On peut considérer que le film se divise en au moins deux parties, avant et après qu’Arthur n’obtienne le dossier de sa mère et apprenne la vérité sur sa parenté. D’abord il subit la violence des autres, leurs attentes qui ne correspondent pas à ce qu’il est. On voit un sursaut d’opposition à cela, dans le métro, mais ce n’est qu’une réaction non préméditée. Ensuite il reprend son quotidien en subissant de nouveau en silence et ne s’échappant que par le rêve et l’imaginaire.

Dans la seconde partie il rejette violemment ceux qui lui faisaient du mal et ce qu’on lui imposait. Il reconnaît qu’il n’a jamais correspondu à ce qu’on attendait de lui et qu’il n’a jamais été heureux. Il considère alors que la vie n’est plus une tragédie mais une comédie. Son costume et son maquillage changent et deviennent plus colorés.

 

On pourrait penser que le film est le simple passage d’un extrême l’autre, d’un homme qui subissait la société à quelqu’un qui s’y oppose. Mais quelques clés laissent penser le contraire, notamment une phrase : « Je ne suis pas politisé ». Il ne se définit pas par son opposition à la société.

 

Cette supposition s’appuie sur plusieurs indices : « Ils pensent qu’on restera passifs comme des petits enfants bien sages. Qu’on ne se révoltera pas comme des loups-garous ! » ou encore « Je ne crois en rien ». La dernière phrase, expression d’un nihilisme, semble anodine mais lorsqu’il s’agit d’un film sur la transformation d’un personnage, évoquant le passage d’un état de passivité à celui de révolte, on pense rapidement à Friedrich Nietzsche. Au début d’Ainsi parlait Zarathoustra, le philosophe allemand décrit l’évolution d’un esprit qui d’abord subit les valeurs de la société, puis les rejette et dans une troisième étape, établit ses propres valeurs, par-delà le bien et le mal. Le parallèle mérite d’être fait car Arthur aussi critique l’arbitraire du bien et du mal : « Je n’ai plus rien à perdre, plus rien ne peut m’atteindre, la vie est comme une immense comédie. C’est subjectif la comédie, vous dîtes ce qui est bien ou mal comme vous dîtes ce qui est ou drôle ou non ».

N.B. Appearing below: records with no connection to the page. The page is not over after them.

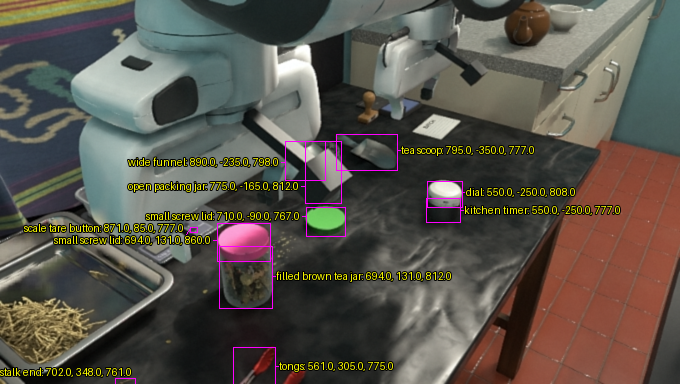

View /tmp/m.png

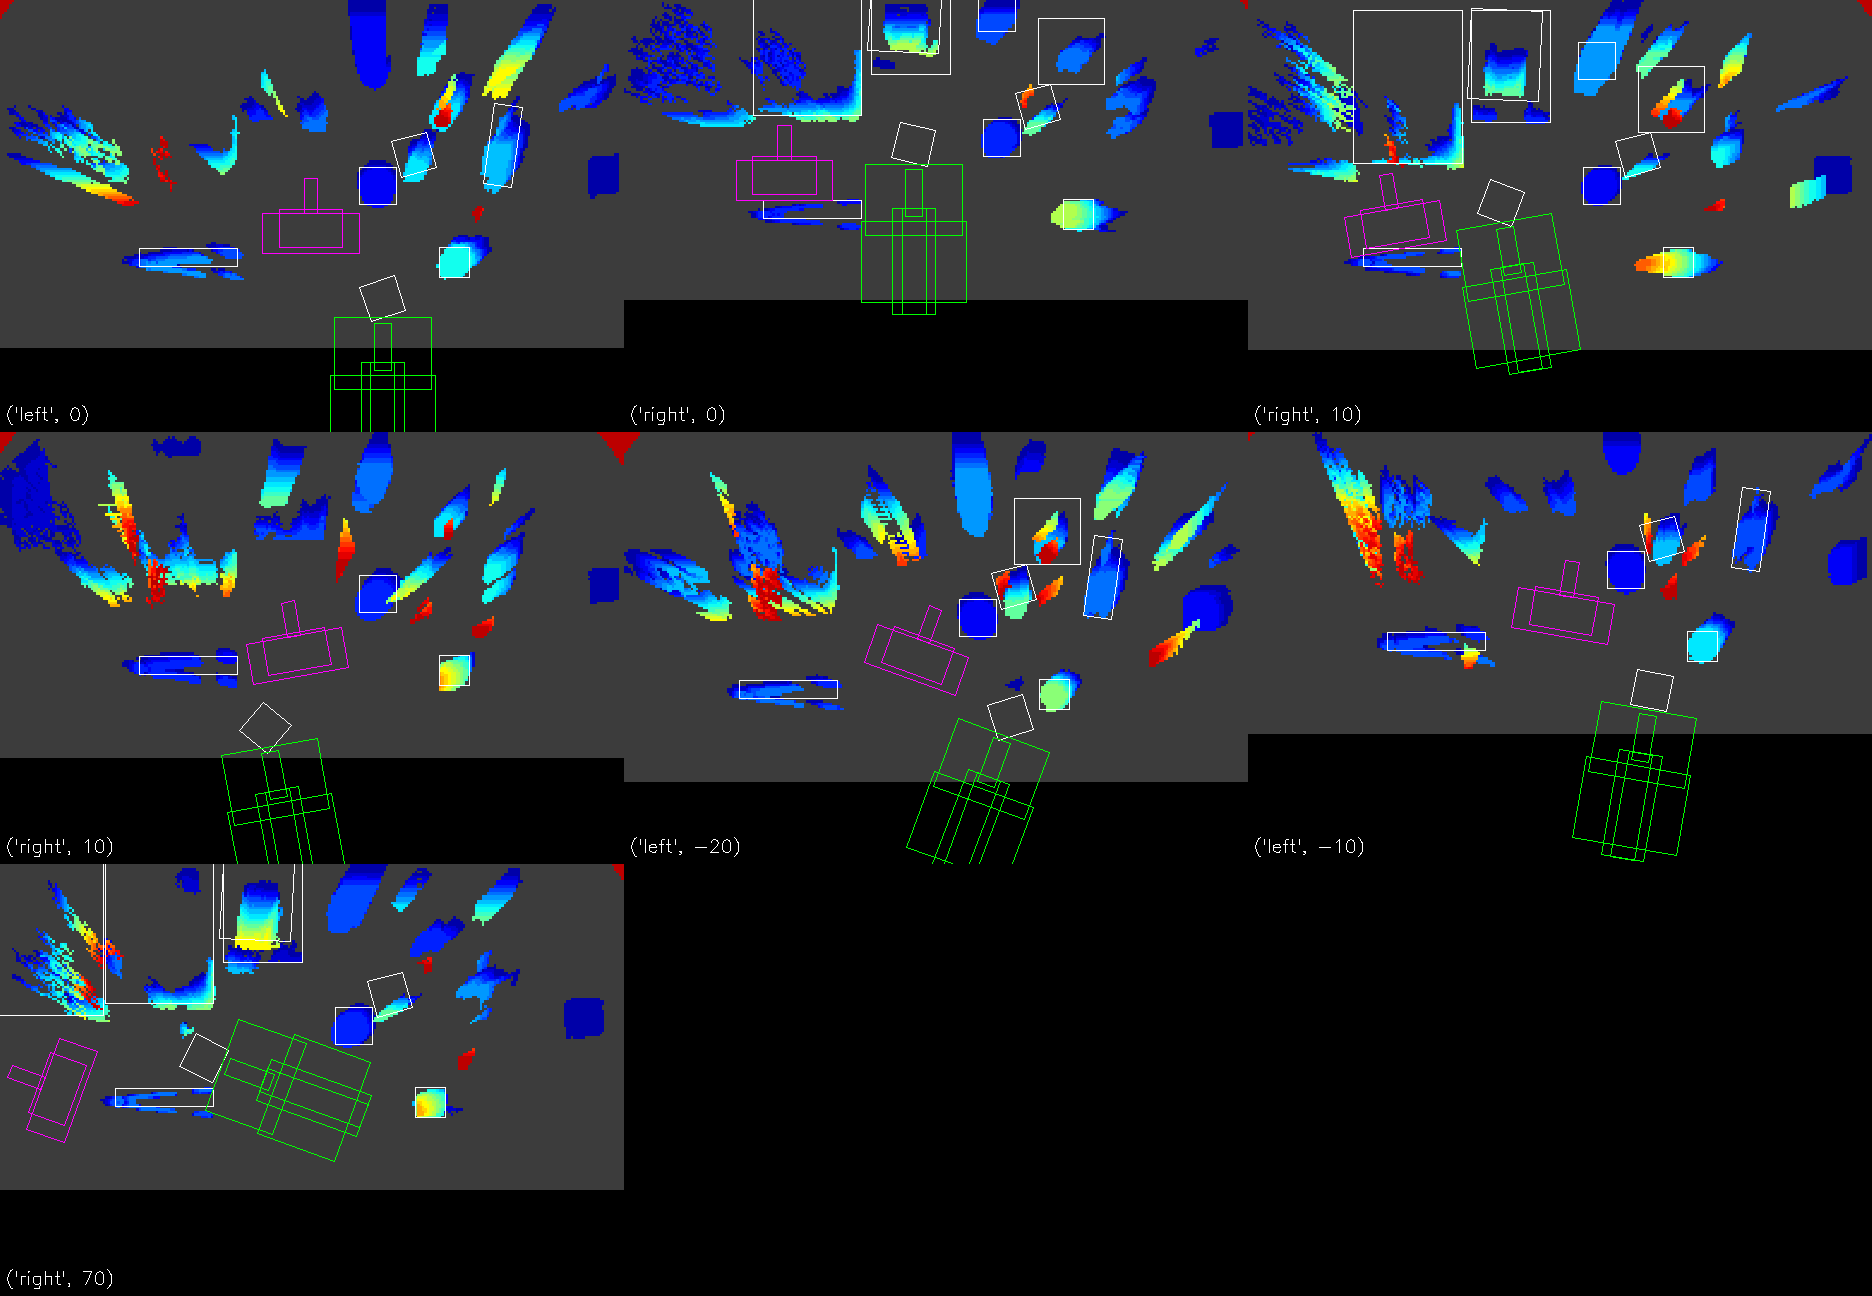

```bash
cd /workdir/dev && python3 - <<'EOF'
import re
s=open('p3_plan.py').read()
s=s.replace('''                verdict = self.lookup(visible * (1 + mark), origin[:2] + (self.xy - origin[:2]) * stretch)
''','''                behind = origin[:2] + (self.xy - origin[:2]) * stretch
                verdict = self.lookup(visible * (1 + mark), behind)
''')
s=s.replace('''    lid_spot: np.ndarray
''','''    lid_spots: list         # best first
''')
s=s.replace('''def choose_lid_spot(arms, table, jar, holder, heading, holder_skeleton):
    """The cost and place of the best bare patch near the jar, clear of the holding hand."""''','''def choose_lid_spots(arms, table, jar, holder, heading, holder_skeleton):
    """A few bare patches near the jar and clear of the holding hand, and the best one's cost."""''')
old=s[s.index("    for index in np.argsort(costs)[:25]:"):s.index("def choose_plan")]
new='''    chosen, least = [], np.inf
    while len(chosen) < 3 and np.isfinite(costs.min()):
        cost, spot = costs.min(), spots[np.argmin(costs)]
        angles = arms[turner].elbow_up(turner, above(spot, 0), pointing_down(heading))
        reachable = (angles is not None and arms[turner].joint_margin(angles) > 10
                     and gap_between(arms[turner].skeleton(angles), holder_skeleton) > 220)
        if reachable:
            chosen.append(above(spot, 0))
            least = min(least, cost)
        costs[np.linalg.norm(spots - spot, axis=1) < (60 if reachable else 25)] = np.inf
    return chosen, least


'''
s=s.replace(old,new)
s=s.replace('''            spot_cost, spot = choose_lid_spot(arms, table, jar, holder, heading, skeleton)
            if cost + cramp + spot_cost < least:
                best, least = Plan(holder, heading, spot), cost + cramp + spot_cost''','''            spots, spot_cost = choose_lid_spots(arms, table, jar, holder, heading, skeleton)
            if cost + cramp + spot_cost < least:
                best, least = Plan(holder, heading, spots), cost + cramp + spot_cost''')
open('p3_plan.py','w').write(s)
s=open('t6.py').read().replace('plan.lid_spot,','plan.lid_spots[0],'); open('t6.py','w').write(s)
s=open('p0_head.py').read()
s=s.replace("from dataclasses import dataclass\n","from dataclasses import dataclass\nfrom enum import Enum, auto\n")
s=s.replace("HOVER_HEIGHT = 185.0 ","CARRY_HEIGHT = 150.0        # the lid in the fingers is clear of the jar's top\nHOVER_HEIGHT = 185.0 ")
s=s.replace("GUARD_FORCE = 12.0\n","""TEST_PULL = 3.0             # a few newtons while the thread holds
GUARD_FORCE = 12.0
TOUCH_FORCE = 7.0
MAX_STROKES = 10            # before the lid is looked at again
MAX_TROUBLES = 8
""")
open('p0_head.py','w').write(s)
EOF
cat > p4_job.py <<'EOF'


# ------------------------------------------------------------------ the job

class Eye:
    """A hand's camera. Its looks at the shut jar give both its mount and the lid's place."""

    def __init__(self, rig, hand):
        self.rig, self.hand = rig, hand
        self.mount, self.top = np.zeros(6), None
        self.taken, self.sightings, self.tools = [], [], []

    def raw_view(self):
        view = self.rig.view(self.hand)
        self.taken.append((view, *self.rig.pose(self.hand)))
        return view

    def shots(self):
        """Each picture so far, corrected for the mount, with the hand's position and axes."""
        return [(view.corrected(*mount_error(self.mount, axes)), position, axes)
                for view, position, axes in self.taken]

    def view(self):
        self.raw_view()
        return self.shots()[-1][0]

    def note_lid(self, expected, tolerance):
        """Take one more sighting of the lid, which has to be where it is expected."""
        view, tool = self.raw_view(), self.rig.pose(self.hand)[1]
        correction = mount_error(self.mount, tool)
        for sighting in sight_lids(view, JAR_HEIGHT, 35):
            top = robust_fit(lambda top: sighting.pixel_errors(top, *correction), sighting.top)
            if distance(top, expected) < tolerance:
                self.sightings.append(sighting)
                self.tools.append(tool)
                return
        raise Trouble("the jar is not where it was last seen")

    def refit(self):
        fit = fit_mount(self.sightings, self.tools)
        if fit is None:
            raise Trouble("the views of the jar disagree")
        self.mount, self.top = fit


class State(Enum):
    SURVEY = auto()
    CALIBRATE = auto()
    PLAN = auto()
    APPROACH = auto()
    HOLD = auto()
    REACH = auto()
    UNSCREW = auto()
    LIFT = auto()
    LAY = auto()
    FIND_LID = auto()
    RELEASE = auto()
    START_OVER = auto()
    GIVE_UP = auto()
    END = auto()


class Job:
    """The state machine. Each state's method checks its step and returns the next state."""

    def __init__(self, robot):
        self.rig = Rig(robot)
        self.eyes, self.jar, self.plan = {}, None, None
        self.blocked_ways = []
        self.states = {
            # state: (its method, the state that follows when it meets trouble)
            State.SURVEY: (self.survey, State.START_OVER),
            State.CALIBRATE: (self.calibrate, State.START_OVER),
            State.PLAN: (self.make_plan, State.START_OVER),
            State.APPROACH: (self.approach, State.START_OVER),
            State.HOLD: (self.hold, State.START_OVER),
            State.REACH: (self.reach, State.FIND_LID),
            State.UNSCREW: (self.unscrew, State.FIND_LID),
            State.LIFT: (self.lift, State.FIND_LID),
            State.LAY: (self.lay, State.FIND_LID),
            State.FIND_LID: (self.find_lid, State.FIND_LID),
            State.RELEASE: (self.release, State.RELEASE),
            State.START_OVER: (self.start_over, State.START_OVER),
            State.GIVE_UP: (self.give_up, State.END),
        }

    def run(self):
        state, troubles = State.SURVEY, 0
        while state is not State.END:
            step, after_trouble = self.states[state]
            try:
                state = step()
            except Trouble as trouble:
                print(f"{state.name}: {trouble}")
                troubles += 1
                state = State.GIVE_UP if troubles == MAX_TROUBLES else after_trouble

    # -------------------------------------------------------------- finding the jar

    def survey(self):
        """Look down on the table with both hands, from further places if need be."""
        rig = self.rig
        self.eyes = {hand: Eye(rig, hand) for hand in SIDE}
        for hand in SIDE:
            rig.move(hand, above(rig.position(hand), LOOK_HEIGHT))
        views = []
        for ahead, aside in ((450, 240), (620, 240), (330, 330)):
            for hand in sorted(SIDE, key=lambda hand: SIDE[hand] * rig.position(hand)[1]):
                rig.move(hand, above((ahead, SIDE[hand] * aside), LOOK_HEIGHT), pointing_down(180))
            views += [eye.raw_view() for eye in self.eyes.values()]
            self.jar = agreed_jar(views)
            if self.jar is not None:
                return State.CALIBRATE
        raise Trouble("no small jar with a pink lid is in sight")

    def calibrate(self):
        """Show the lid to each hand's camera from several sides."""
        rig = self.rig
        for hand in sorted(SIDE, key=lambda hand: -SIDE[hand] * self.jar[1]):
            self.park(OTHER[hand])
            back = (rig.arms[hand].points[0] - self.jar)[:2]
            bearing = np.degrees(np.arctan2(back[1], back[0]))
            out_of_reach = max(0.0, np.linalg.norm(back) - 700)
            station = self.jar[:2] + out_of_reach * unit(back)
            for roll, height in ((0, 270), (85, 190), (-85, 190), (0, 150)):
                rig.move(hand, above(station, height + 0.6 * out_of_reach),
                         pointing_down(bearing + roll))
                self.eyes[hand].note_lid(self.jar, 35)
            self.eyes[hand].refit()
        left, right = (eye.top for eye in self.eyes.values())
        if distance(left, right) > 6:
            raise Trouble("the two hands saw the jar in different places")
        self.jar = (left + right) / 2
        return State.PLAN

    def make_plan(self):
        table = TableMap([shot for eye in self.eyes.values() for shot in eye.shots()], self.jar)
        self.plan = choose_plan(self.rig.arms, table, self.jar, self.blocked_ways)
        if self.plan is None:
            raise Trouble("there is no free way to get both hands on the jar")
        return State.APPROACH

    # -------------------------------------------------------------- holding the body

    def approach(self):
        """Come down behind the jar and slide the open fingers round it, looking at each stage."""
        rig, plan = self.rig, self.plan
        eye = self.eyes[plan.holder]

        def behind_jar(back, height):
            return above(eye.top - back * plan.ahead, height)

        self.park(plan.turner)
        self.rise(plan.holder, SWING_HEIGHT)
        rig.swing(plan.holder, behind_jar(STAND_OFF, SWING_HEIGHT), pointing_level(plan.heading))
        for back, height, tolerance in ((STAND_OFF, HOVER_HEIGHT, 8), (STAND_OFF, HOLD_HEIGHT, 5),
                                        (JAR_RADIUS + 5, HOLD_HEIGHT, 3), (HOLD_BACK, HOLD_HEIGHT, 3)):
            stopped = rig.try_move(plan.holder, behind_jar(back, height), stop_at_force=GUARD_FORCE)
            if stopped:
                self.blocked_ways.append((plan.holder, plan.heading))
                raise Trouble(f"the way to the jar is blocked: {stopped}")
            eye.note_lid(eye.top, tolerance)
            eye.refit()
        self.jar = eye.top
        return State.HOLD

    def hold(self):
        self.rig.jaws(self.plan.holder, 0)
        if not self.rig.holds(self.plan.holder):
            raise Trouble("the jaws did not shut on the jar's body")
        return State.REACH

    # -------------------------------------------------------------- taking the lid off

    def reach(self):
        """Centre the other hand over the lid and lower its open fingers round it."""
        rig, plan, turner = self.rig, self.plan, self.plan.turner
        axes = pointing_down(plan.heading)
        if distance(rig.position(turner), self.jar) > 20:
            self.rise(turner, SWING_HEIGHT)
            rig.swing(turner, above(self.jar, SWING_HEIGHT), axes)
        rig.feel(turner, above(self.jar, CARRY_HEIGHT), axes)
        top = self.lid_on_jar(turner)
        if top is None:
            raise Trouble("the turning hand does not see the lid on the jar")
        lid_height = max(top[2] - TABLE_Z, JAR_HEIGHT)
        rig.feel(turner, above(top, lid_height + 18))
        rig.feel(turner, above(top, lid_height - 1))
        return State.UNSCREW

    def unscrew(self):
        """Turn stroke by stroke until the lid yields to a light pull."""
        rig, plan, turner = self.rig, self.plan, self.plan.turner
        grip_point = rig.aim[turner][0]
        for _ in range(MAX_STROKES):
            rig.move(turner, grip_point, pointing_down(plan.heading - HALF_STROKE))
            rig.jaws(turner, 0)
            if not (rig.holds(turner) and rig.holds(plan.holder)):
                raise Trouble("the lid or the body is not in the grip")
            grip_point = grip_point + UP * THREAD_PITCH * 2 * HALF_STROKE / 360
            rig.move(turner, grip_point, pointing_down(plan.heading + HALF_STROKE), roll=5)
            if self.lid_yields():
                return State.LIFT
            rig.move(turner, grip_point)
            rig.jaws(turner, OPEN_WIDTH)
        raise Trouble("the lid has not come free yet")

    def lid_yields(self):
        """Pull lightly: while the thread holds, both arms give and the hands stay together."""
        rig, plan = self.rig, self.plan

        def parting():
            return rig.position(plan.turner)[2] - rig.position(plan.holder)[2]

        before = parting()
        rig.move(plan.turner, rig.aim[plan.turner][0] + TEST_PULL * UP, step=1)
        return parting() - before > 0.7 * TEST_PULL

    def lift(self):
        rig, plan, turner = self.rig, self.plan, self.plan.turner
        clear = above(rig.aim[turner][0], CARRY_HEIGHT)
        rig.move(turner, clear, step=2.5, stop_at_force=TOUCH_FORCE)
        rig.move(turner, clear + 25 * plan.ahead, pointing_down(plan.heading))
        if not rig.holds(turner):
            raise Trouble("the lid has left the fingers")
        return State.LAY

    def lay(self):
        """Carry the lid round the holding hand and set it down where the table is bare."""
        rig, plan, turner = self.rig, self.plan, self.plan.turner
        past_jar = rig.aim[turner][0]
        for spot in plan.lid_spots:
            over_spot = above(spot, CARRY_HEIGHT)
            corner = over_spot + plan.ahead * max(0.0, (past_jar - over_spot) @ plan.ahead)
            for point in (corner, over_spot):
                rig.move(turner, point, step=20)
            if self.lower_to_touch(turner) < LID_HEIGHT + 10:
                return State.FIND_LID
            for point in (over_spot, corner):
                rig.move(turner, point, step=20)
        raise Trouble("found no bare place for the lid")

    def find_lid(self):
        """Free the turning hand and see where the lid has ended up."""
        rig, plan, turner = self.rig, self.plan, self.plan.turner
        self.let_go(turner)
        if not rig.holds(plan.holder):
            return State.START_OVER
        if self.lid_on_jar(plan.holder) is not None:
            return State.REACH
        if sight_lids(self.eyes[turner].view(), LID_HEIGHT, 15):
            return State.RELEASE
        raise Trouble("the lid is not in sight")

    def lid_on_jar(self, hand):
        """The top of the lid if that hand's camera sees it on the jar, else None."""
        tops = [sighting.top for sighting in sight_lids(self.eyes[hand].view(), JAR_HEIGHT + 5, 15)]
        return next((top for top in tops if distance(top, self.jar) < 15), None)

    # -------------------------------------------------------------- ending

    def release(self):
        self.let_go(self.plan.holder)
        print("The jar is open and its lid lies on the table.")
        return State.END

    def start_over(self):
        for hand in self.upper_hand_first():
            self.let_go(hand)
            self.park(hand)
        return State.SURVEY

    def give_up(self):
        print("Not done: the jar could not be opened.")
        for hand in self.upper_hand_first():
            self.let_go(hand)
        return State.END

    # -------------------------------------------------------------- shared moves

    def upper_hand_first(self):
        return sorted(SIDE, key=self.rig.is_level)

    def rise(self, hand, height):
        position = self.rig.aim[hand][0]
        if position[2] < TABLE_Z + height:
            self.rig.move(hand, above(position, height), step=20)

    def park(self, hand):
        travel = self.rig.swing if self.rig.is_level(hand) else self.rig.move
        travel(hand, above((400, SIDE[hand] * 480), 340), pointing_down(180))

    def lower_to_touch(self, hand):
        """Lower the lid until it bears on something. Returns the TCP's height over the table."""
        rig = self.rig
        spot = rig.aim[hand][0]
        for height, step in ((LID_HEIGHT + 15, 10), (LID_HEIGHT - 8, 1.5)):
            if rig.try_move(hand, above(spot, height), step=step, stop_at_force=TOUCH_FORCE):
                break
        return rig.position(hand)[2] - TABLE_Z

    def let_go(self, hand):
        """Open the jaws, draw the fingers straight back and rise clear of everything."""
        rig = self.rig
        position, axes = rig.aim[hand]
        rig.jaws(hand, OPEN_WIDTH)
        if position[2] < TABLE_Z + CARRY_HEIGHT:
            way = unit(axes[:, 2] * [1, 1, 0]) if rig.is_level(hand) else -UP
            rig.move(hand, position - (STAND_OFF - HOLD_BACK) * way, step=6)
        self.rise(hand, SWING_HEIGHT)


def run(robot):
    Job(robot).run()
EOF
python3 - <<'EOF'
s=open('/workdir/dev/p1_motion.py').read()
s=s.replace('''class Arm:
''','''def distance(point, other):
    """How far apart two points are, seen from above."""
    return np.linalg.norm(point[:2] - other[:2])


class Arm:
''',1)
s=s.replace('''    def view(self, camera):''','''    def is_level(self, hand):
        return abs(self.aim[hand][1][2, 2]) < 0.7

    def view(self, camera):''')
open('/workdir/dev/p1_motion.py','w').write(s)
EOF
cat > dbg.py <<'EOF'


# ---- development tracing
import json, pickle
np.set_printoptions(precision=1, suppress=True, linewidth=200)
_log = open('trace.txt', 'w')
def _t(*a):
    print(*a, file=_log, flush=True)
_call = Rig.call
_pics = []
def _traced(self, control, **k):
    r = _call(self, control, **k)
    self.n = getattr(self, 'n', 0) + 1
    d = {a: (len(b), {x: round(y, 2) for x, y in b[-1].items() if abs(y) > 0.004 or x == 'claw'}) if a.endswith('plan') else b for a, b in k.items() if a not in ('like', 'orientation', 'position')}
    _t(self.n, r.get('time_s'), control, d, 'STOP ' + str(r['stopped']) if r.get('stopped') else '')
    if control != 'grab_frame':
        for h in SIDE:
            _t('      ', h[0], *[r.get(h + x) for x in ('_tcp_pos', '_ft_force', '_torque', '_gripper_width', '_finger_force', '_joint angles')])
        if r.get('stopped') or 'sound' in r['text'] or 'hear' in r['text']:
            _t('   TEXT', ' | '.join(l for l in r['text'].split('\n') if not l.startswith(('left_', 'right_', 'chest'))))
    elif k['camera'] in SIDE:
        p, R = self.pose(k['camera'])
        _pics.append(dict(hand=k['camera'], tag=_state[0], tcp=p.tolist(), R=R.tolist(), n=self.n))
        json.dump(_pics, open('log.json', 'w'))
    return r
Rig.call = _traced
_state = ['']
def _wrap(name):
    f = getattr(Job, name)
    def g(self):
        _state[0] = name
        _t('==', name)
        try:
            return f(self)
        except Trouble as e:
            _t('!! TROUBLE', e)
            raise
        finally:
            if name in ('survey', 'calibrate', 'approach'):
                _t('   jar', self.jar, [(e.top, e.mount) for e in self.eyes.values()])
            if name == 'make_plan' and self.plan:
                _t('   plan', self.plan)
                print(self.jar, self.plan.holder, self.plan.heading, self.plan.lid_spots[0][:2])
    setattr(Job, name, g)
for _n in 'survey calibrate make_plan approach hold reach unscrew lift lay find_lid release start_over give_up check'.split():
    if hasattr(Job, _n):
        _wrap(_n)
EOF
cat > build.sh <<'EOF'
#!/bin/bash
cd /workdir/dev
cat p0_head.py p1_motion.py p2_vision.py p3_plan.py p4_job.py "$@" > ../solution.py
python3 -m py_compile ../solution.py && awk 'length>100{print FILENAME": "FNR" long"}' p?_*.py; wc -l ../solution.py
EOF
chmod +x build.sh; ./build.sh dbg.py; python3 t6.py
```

Pour finir, le spectateur peut comprendre que le Joker emprunte cette troisième voie également lorsque la caméra montre de nouveau une blague apparue au début du film « J’espère que ma mort aura plus de cents/sens que ma vie ». La relisant, il choisit de donner un sens à sa vie, acceptant les conséquences, dans une logique d’amor fati. Il conclue le film, se transformant de nouveau en dessinant son sourire avec son propre sang et s’ouvre au monde, bras ouverts, prêt à embrasser les conséquences de la vie qu’il s’apprête à mener.

 

 

Aymeric. L’émotion transmise par le personnage

 

Joker peut être considéré comme une interprétation théâtrale du personnage emblématique des Comics. En effet, le jeu autour du maquillage du personnage principal n’est pas sans nous rappeler l’utilisation grecque des masques au théâtre. Ce masque représente à la fois le fait de pouvoir enfin s’exprimer sous couvert d’anonymat, le refoulement de sa véritable identité mais représente aussi la libération du personnage qui peut enfin laisser exprimer sa folie, être lui-même et rend ainsi un merveilleux effet cathartique aux yeux des spectateurs qui se laissent transcender par cette folie.

 

Qui aurait cru possible une si grande empathie pour un être aussi instable et dangereux.  C’est le cœur serré que l’on observe ce personnage déverser toute la rancœur qu’il a accumulée. C’est en nous prenant dans une macabre chorégraphie que le film nous permet d’observer la naissance du plus dangereux et emblématique personnage de DC comics.